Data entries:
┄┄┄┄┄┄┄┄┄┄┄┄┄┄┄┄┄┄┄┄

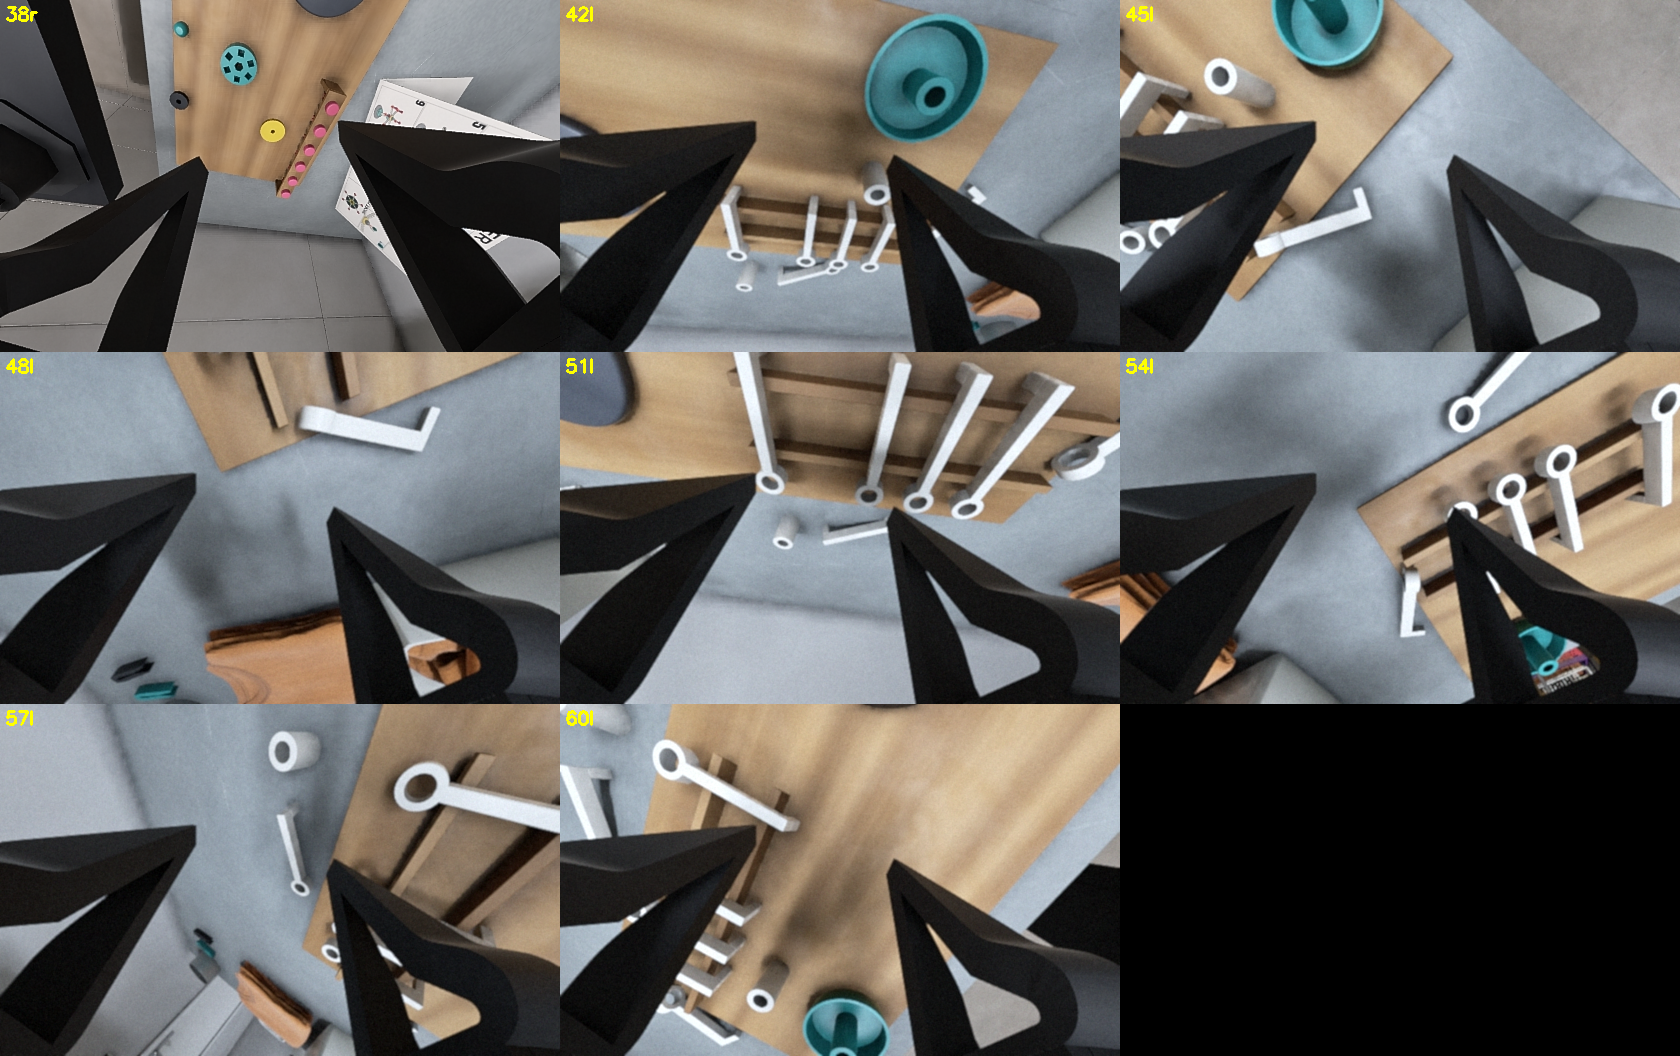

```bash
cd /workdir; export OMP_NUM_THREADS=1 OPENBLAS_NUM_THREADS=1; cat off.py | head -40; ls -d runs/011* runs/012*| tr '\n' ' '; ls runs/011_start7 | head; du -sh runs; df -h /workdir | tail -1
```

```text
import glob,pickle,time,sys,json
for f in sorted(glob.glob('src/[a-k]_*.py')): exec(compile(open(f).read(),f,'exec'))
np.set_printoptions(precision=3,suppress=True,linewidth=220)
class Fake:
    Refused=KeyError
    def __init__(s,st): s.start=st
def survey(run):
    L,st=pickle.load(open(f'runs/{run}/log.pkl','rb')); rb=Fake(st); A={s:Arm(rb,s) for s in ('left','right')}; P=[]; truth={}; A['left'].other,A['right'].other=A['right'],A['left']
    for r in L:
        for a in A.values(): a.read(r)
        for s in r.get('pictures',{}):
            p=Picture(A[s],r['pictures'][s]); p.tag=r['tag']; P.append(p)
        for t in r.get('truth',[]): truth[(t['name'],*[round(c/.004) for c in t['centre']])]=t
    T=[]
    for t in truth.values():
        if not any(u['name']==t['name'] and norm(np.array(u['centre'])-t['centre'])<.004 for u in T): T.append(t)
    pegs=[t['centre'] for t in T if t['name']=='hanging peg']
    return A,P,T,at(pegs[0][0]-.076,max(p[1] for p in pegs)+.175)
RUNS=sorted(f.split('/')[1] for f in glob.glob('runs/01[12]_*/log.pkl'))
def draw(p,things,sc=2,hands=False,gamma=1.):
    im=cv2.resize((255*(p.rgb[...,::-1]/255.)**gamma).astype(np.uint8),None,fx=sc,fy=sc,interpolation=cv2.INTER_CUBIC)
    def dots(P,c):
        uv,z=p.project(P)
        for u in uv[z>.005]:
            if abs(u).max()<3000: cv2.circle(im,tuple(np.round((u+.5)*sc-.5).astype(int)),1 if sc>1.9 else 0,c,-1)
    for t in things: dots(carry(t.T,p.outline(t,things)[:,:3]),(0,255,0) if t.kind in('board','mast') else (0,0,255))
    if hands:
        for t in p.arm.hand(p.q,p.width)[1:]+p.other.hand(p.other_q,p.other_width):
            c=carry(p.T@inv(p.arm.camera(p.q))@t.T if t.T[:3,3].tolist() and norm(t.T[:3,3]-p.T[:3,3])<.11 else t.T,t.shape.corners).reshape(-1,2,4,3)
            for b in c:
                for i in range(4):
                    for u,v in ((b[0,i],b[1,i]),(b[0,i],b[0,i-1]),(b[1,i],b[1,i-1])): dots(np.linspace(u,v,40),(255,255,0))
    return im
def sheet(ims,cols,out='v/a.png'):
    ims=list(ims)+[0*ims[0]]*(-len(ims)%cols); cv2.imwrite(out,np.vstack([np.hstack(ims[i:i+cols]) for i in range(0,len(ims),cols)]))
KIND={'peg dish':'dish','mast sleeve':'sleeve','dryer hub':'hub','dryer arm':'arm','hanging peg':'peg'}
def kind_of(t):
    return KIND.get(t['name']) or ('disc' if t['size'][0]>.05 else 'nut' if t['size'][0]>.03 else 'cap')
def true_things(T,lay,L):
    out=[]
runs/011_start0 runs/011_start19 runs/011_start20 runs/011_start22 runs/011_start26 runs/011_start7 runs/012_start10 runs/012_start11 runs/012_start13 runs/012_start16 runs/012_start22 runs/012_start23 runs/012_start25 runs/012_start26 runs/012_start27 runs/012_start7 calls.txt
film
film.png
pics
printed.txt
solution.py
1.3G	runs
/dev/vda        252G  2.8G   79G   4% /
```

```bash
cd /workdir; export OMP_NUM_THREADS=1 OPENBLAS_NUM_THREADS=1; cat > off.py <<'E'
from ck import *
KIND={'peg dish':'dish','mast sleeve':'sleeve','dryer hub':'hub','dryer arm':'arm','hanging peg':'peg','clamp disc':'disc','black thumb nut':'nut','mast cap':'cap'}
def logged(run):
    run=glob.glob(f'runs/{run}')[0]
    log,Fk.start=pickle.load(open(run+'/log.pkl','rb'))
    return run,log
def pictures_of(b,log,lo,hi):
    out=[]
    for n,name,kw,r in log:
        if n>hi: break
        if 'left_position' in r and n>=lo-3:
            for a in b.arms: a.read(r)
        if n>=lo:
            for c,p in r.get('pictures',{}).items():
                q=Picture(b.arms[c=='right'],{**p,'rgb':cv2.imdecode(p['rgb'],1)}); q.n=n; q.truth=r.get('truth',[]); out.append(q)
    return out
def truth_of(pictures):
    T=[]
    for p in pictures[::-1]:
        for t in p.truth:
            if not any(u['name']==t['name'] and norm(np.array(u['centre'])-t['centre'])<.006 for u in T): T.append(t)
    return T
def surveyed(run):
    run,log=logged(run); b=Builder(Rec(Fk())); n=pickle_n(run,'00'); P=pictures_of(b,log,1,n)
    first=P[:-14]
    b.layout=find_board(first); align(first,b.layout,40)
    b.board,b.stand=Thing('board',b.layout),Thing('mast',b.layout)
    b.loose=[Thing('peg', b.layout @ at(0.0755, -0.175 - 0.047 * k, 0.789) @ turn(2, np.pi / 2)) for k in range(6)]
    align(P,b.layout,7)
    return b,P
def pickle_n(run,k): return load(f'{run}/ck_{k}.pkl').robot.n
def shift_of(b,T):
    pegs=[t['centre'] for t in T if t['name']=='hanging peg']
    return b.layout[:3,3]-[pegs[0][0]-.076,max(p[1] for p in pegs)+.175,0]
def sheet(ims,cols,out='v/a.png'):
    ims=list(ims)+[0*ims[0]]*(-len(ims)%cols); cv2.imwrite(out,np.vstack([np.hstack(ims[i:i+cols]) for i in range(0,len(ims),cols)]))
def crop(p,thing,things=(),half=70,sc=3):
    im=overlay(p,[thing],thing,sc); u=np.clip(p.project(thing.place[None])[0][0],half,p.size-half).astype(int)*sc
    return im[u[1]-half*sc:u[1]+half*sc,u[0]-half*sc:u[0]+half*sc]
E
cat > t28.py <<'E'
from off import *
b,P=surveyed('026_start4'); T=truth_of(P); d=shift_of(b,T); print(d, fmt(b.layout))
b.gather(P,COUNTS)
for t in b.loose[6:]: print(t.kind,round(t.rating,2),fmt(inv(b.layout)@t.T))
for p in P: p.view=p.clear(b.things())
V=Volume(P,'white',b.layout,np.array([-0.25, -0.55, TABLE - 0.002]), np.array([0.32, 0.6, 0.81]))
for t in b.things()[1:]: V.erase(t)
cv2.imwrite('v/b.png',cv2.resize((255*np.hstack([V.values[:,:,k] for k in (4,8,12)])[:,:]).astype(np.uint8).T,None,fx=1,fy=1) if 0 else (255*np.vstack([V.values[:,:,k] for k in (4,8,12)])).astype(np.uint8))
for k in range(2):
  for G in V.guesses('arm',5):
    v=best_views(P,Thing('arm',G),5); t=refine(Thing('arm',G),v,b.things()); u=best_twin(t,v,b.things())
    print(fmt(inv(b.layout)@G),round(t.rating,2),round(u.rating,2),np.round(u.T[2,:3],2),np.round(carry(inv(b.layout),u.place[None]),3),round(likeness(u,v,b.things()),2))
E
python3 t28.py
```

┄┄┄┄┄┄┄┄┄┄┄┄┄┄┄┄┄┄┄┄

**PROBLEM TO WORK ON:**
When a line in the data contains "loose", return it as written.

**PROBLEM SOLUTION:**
    b.loose=[Thing('peg', b.layout @ at(0.0755, -0.175 - 0.047 * k, 0.789) @ turn(2, np.pi / 2)) for k in range(6)]
for t in b.loose[6:]: print(t.kind,round(t.rating,2),fmt(inv(b.layout)@t.T))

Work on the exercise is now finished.